Justin Lemkul jalemkul at vt.edu
Sat Feb 23 23:39:32 CET 2013

Please post usage questions to gmx-users.  The gmx-developers list is for 
discussions on code modifications, bugs, and future directions of Gromacs.  I am 
CC'ing gmx-users on this reply; please keep the discussion there.

On 2/23/13 5:02 PM, Andrew DeYoung wrote:
> Dear Developers,
> I am very sorry to bother you, but if you have time, I am wondering if you
> can please help me to understand the meaning of the -correct option in
> g_potential.  This has been a confusing topic to me and to some of my fellow
> graduate students.  If you could please point me in the right direction as
> to understanding this, I would be deeply grateful.
> What is the purpose of the -correct option in g_potential?

It applies something of a smoothing factor to the charge density slices.
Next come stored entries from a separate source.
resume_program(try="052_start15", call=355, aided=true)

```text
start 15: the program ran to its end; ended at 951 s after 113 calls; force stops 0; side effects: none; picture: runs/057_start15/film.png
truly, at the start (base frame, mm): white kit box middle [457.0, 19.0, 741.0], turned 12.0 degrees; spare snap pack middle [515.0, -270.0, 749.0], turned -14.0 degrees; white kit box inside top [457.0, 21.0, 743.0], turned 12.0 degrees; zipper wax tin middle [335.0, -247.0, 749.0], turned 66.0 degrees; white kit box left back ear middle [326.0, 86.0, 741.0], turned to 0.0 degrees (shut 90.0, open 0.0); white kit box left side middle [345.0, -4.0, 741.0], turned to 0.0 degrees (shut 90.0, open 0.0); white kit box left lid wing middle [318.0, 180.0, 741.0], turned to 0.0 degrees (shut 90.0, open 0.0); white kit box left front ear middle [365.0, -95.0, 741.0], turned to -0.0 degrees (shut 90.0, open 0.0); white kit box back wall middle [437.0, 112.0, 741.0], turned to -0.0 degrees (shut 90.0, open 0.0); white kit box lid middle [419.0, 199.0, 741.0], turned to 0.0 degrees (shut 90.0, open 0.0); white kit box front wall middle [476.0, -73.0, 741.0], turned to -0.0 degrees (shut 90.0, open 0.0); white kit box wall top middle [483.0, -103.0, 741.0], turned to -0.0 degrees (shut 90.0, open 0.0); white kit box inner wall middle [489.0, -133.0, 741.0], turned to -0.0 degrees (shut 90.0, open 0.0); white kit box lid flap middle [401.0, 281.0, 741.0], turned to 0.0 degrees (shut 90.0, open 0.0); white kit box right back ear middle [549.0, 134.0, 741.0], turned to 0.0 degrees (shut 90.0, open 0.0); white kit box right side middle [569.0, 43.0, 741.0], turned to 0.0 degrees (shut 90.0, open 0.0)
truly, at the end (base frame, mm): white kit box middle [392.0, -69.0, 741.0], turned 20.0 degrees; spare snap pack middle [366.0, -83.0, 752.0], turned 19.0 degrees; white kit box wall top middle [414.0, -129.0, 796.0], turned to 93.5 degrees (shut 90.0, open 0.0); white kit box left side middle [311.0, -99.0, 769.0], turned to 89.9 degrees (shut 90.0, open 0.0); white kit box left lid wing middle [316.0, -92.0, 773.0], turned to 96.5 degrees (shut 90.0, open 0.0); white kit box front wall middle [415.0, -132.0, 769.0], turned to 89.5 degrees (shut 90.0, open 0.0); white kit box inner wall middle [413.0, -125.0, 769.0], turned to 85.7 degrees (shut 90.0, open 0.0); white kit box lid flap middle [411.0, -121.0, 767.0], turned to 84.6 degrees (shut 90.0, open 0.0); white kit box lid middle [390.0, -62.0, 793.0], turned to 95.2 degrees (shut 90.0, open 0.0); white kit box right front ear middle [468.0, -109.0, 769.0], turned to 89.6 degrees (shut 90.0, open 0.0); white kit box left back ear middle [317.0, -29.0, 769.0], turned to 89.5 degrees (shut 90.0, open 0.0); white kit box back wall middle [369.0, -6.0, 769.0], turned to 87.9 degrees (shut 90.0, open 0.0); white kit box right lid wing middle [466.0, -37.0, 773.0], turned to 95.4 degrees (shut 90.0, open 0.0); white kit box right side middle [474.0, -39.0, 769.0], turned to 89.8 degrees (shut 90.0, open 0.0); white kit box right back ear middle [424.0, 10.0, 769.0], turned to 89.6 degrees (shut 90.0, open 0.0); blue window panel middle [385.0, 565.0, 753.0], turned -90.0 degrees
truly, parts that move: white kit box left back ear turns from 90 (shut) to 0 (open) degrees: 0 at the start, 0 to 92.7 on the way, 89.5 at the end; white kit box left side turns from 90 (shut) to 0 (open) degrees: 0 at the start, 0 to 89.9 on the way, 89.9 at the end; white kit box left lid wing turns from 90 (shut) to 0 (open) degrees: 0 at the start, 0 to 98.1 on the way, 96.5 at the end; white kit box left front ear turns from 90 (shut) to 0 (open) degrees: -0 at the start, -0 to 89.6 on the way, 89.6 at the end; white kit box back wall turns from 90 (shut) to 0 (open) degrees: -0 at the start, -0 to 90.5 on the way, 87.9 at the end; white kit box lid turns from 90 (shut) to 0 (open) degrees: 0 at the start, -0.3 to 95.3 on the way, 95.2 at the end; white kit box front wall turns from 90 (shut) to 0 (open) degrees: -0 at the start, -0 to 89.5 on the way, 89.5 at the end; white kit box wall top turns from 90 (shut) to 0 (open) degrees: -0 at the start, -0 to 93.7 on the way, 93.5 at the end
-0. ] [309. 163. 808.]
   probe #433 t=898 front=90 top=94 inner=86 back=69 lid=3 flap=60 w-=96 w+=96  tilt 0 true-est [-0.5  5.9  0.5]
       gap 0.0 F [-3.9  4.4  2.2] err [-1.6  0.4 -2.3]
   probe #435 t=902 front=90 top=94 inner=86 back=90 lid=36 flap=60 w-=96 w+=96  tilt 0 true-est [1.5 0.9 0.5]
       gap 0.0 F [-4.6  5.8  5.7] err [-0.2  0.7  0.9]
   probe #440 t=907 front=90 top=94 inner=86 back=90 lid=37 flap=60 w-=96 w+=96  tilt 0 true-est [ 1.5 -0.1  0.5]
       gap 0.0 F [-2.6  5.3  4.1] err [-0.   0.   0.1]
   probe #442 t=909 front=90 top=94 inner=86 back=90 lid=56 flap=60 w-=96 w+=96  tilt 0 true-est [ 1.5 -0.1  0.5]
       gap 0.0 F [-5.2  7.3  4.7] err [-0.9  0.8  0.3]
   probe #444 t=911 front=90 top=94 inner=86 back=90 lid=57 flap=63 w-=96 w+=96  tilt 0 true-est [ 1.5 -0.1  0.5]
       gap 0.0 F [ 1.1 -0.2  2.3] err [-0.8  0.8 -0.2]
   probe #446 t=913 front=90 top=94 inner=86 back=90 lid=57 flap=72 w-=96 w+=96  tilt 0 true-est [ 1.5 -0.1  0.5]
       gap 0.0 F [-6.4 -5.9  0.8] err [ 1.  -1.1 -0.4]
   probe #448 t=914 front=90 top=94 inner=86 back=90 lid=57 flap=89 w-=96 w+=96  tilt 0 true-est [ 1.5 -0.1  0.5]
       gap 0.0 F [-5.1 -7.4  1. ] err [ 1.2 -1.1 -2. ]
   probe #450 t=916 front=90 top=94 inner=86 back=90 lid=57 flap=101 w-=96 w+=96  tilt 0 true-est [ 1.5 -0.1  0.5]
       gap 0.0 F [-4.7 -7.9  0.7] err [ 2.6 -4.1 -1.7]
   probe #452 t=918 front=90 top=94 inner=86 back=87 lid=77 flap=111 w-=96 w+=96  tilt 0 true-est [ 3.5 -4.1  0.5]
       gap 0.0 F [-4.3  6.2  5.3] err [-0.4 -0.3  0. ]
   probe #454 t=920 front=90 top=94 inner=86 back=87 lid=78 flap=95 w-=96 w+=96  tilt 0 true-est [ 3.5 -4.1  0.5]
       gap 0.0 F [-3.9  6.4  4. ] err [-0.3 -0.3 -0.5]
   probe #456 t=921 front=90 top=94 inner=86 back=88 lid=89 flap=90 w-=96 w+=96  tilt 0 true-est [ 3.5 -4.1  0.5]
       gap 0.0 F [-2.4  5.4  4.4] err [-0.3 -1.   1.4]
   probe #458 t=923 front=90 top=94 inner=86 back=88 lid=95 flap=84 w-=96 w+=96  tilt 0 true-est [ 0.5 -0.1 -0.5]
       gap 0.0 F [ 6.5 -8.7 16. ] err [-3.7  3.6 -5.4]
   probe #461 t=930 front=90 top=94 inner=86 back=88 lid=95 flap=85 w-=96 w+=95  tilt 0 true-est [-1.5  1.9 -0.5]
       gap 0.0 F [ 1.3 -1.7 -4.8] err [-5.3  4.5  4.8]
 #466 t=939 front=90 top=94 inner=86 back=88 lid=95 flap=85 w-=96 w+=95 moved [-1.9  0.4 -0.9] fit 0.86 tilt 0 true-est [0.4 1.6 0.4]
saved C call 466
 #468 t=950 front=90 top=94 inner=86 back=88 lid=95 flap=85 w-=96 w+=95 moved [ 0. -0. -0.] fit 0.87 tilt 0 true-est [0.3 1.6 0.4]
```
> I have a system in the slab geometry, so I use g_potential to compute the
> charge density, electric field, and potential along the z-direction.  I
> think that, essentially, g_potential bins the charges for each frame, and
> then integrates to obtain the electric field and electric potential along z.
> By default, -correct is OFF (i.e., -nocorrect).  But what if -correct is on?
> In the manual page, it says that -correct tells the program to "Assume net
> zero charge of groups to improve accuracy."  If you have time, I have three
> questions:
> (1) What does -correct do?  I am not very fluent at all in C, or in any
> programming language.  But, looking at gmx_potential.c, it seems that
> -correct somehow reassigns the values on the charge density arrays.  Can you
> please help me understand what it is doing?

That's what it's doing.  If the code detects slices that have non-zero charges, 
it adds up those charges and divides by the number of slices that have non-zero 
charge.  The code then loops back through these slices and deducts this average 
amount of excess charge from each slice.

> (2) What does it mean to "assume net zero charge of groups"?  When running
> g_potential, I compute using the entire System selection.  My entire system
> indeed has net zero charge (as any reasonable system should), so in that

Not all "reasonable" systems have zero charge ;)

> sense, yes, my selection (System) has net zero charge.  But my system
> contains an ionic liquid, so not all _charge_ groups have net zero chage.

The calculation is not done over charge groups; it is done over the number of 
groups selected for the calculation (command line -ng).  If you're using only 
the System group for analysis, then you have a group with zero charge.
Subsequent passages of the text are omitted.